Mentre a Washington si continua a gridare: «Diamo a Kiev armi letali!», la sacca di Debaltsevo è stata chiusa dai separatisti; migliaia degli ottomila soldati ucraini che vi erano rinchiusi si si sono arresi.

Un’altra offensiva delle truppe ucraina è da escludere, ha spiegato YuriyBiryukov, il consigliere militare di Poroscenko: «Non abbiamo più soldi. Ci occorre una linea difensiva dietro cui trincerarci».

Le forze armate di Kiev si stanno disintegrando, hanno avvertito i servizi tedeschi il Governo Merkel: le perdite sono più vicine alle 50 mila vite, che alle cinquemila raccontate finora da Poroshenko. Una ditta ucraina già si sta rivendendo – accetta solo contanti – i corazzati Saxon AT 105, vecchi mezzi dismessi dalla polizia britannica e regalati da Londra alla nuova democrazia occidentalista di Kiev.

Il cessate il fuoco imbastito a Minsk dal duo Merkel-Hollande con Putin, dunque, regge: per forza, si può dire.
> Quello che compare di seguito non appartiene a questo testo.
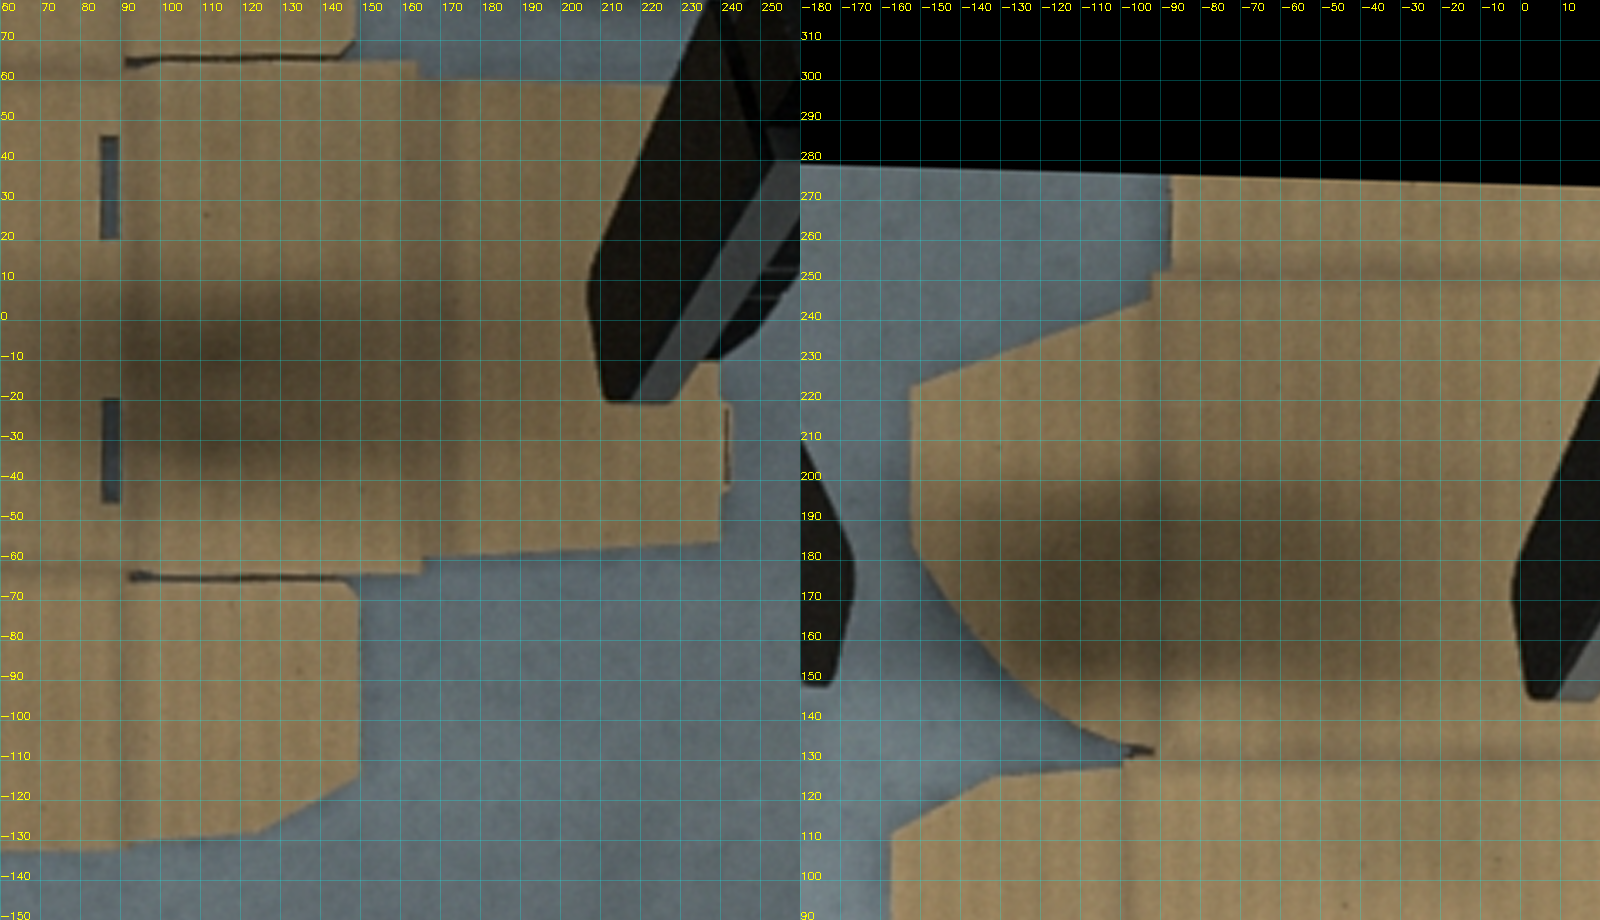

La giunta «europeista» di Kiev dovrà ora vincere la battaglia più disperata, quella della pace. Anche l’economia sta collassando a ritmi accelerati, come riconosce il New York Times: i 17 miliardi e mezzo di dollari prestati dal Fondo Monetario agli amici non sono nemmeno la metà dei 40 miliardi che mancano al Paese per sopravvivere, e ciò senza contare «le miniere che crollano e delle industrie obsolete che un tempo erano tenute in vita solo da contratti con la Russia o da sussidi che Kiev non può più permettersi di pagare», scrive il grande giornale americano.



E cita le migliaia di lavoratori messi «in mobilità» della Yuzhmash, un colosso industriale di Dnipropetrovsk produttore di parti di missili, motori a razzo ed altro materiale dell’industria spaziale, che aveva come cliente quasi unico Mosca; la Vetreria Merefa, fabbricante di bottiglie dal 1896, inoperosa perché la sua fornace è guasta, e perché non ottiene più alcune materie prime essenziali che prima comprava dalla Crimea, ed adesso le sanzioni hanno reso irraggiungibili: altri duemila disoccupati. La Mriya Agro Holding, grosso conglomerato di produzione agricola, è stata fatta fallire dai creditori, che reclamano pagamenti arretrati per un miliardo di dollari. La Nadra Bank, undicesima dell’Ucraina per dimensione, ha dichiarato insolvenza; e sarà presto seguita da altre, preconizza il NYT, essendo «il settore bancario notoriamente infestato da corruzione, incompetenza e sprechi», in una «condizione disastrosa» secondo la Banca della Ricostruzione e Sviluppo.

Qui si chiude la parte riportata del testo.